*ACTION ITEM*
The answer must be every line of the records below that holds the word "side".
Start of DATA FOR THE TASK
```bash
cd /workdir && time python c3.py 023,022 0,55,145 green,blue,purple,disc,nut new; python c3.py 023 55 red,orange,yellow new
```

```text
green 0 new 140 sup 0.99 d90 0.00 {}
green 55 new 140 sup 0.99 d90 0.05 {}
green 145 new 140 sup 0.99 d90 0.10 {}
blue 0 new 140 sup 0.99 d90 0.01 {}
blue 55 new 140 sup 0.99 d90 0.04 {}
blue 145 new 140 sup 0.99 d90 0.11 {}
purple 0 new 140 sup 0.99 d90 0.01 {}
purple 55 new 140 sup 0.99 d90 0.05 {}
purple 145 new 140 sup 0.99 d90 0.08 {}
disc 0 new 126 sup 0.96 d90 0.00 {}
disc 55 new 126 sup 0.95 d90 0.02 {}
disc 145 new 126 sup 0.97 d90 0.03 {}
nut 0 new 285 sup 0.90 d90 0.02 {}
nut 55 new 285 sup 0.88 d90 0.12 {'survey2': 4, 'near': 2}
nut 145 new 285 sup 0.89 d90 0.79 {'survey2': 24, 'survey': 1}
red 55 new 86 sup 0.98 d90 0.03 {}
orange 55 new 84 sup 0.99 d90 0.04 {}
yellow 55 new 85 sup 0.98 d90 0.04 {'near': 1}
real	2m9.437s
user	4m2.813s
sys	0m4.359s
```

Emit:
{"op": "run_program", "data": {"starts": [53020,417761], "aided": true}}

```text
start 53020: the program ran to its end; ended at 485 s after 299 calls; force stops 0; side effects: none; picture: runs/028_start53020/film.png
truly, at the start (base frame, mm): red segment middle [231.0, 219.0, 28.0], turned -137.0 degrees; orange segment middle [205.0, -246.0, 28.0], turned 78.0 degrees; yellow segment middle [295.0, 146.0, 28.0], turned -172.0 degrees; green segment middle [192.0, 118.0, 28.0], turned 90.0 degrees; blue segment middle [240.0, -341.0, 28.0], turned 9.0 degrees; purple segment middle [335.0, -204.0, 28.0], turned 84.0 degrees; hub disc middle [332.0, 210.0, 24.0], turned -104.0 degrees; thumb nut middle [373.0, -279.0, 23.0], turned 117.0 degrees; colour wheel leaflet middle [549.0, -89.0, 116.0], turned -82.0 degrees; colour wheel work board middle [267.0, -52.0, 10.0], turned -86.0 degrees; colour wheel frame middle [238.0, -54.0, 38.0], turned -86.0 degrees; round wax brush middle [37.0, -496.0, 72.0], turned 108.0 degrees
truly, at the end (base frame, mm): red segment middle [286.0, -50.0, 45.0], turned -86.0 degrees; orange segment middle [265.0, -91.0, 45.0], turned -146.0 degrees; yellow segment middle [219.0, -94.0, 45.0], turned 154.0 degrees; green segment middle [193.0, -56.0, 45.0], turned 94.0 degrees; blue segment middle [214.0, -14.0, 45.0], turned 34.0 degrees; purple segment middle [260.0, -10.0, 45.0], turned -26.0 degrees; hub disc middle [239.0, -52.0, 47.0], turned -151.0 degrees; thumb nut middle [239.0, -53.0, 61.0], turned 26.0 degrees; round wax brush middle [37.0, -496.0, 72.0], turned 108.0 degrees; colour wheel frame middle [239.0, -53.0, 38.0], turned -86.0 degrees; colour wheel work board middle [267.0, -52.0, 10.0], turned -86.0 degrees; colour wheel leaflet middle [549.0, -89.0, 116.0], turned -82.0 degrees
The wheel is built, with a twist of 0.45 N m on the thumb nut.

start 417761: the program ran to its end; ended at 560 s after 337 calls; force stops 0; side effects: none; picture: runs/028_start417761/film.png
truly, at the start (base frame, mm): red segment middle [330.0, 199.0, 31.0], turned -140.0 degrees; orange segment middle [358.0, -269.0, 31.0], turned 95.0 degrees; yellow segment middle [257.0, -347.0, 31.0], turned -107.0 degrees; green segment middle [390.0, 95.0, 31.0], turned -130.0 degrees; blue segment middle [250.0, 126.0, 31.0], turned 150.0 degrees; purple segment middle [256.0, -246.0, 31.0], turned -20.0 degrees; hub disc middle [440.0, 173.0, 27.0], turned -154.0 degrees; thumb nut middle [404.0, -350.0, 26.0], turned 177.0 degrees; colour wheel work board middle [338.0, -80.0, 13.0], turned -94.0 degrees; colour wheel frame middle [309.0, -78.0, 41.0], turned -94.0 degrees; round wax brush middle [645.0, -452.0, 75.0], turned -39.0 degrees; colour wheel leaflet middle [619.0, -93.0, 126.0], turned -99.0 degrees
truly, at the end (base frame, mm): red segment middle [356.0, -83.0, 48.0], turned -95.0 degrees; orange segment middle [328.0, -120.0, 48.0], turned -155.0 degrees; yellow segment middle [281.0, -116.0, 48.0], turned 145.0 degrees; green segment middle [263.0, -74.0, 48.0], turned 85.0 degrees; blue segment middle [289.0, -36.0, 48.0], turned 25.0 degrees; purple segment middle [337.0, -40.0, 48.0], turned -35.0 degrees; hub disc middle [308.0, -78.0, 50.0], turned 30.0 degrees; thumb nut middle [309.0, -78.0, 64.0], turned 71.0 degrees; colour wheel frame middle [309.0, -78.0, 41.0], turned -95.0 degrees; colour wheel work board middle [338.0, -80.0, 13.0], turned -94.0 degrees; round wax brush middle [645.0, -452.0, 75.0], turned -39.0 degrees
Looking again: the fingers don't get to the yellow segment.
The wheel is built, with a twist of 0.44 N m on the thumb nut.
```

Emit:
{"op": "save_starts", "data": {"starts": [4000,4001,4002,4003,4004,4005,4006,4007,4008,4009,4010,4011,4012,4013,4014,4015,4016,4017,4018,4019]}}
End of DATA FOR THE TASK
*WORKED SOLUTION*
start 53020: the program ran to its end; ended at 485 s after 299 calls; force stops 0; side effects: none; picture: runs/028_start53020/film.png
start 417761: the program ran to its end; ended at 560 s after 337 calls; force stops 0; side effects: none; picture: runs/028_start417761/film.png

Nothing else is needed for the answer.